In the book of the Wisdom of Solomon, it is written that the people said,
“Let us lie in wait for the righteous man, because he is inconvenient to us and opposes our actions; he reproaches us for sins against the law, and accuses us of sins against our training. He professes to have knowledge of God, and calls himself a child of the Lord. He became to us a reproof of our thoughts; the very sight of him is a burden to us, because his manner of life is unlike that of others, and his ways are strange. Let us see if his words are true, and let us test what will happen at the end of his life; for if the righteous man is God’s child, he will help him, and will deliver him from the hand of his adversaries. Let us test him with insult and torture, so that we may find out how gentle he is, and make trial of his forbearance. Let us condemn him to a shameful death, for, according to what he says, he will be protected.” Thus they reasoned, but they were led astray, for their wickedness blinded them, and they did not know the secret purposes of God, nor hoped for the wages of holiness, nor discerned the prize for blameless souls.

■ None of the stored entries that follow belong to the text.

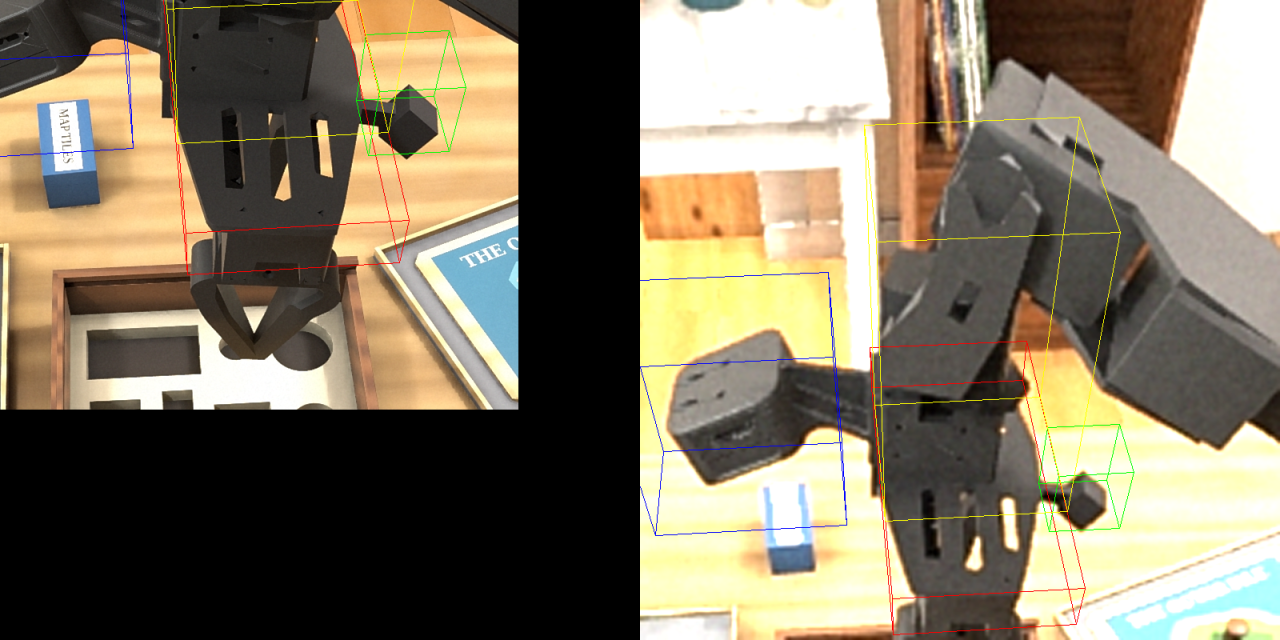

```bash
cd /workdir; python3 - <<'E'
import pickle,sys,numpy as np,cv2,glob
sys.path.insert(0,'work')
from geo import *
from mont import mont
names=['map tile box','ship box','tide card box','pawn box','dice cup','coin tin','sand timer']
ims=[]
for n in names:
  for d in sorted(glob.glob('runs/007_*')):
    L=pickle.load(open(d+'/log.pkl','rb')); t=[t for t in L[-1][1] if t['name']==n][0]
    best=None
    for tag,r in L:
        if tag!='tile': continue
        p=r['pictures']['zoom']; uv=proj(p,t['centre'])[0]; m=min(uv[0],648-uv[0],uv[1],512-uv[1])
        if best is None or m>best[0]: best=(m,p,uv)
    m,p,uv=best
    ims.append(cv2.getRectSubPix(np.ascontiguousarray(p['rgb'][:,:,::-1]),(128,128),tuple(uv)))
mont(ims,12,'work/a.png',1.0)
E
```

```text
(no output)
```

This is what the Book of Wisdom says of people who find discipleship too inconvenient, of people who don’t want God butting into their lives with unrealistic expectations or awkward obligations, who are embarrassed to be seen with a God who keeps company with a lower class of people. Now, in so fair and reverent a church as Trinity Parish, we should feel aggrieved that the Book of Wisdom moves so rapidly from being inconvenienced by the Righteous One to plotting his torture and murder. We are well-intentioned people who would never have such a person executed, even if he did make our lives more complicated and more awkward. Wisdom rushes us along too far, too fast. We’re not that bad.
But it seems as though we don’t have that intermediate choice. All we want is some peace in which to do our daily work, to enjoy ourselves on weekends; all we want is some time when we don’t have to think about whether what we’re doing is right. But this inconvenient Righteous One keeps walking to his cross, because our God asks us not just for an hour on Sundays, not just to avoid high-handed felony, but this God asks of us our every breath, our every thought. Our God is a zealous God, who desires our all, and who does not willingly settle for the bits and pieces that we grudgingly concede. Certainly we don’t want to crucify Jesus; but if we will not invite this Righteous One into every moment of our lives, then we take our part among his judges who put him out of the way once and for all.
Can we bring ourselves to admit that when we ask for a God who permits us a little self-indulgence on the weekend that we do not know what we are asking for? Can we acknowledge that when we ask for a God who will not judge us at all, that we are rejecting the God who longs to forgive us? Can I, a modern person, a capable person, a person who knows what he’s doing, confess that perhaps I don’t know so much after all?
We still have time to throw ourselves on the mercy of the court, and admit we choose the sumptuous wages of exploitation instead of the wages of holiness; we grasp for the glorious prizes of our savoir-faire rather than the prize for blameless souls; we did not know the secret purposes of God.
Almighty God, maker of all, judge of us all: remember the words of our Lord Jesus Christ, who did not hold our waywardness against us, but prayed for us: “Forgive them; they do not know what they are doing.” Amen.